Decision-Making: Coordinating Bodies   

The decision-making and co-ordination of strategies to enhance community appreciation in science and technology primarily and to promote the uptake of science and technology based careers is versed in government.

Body / Government

Responsibilities

Ministry of Science, Technology and Vocational Training (MSTVT)

To plan, implement, co-ordinate and regulate policy developments in the science and technology and technical and vocational skills sectors for sustainable economic growth.

Department of Science and Technology (DST)

Co-ordination and provision of linkages between the government and institutions in the national science and technology system in the promotion, developing and monitoring S&T Policies in the country.

Department of Vocational and Entrepreneurial Training (VET).

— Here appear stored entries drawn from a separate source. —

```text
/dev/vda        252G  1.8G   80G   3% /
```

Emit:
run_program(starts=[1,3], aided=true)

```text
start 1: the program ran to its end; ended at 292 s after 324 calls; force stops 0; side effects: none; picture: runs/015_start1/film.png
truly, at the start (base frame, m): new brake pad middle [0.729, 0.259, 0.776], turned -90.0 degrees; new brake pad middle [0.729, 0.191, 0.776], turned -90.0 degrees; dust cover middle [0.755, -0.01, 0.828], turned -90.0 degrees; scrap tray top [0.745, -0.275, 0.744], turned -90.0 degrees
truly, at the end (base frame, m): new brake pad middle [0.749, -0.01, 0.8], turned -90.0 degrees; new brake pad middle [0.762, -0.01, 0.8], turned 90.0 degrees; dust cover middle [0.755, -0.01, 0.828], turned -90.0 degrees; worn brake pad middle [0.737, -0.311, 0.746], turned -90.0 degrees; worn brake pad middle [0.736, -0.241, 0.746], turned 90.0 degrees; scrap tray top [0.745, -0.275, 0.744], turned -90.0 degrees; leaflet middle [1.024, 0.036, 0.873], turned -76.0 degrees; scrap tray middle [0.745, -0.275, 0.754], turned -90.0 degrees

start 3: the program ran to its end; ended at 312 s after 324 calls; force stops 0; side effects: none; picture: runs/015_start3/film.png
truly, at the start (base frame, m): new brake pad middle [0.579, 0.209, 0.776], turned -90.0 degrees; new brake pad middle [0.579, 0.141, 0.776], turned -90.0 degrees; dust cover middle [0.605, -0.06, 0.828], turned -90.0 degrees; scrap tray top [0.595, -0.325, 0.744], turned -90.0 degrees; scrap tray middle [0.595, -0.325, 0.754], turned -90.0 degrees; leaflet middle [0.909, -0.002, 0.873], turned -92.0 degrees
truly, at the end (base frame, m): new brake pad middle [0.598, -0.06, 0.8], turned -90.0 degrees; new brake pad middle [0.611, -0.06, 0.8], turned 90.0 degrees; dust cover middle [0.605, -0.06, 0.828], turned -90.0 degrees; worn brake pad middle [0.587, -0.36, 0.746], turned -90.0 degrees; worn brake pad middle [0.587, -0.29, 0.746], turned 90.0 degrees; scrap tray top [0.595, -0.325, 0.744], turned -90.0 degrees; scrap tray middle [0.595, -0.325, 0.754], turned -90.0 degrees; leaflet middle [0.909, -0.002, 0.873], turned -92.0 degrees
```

Co-ordination and provision of linkages between the government and concerned institutions in the promotion, provision, developing and monitoring technical education and vocational training in the country.

The National Science and Technology Council

Set up under the Science and Technology Act. 26 of 1998, co-ordinates and regulates R&D, set broad direction for R&D, recommend the establishment of new institutes and S&T support and services centers, collect and disseminate S&T information, mobilize and distribute S&T Funds and carry out public awareness campaigns.  

 The public awareness promotion involves both research and development institutions and the service and support centers. The services and support centers involved are the National Technology Business Centre (NTBC) for transfer and promotion of sustainable environmental technologies and the National Remote Sensing Institute for provision of remote sensed data for sustainable environmental management.

Decision Making: Legislation and Regulations 

Legislation / regulation

Background

Science and Technology Act No.26 of 1997

The legal framework developed from the National Science and Technology Policy (NSTP) of 1996 on which the provisions of the policy are being implemented

Technical Education, Vocational and Entrepreneurship Training Act No. 13 of 1998

The legal framework developed from Technical Education, Vocational and Entrepreneurship (TEVET) Policy of 1996 on which the provisions of the TEVET Policy are being implemented

Statutory Instrument No. 73 of 1998

Effected the establishment of the National Institute for Scientific and Industrial Research (NISIR) from the former laboratories of the National Council for Scientific Research (NISIR).

Statutory Instrument No. 136 of 1999

Effected the establishment of the National Technology Business Center (NTBC). The NTBC is a technology and promotion merchandising institution with special emphasis on indigenous technology and importation of appropriate technologies from outside so as to enhance productivity.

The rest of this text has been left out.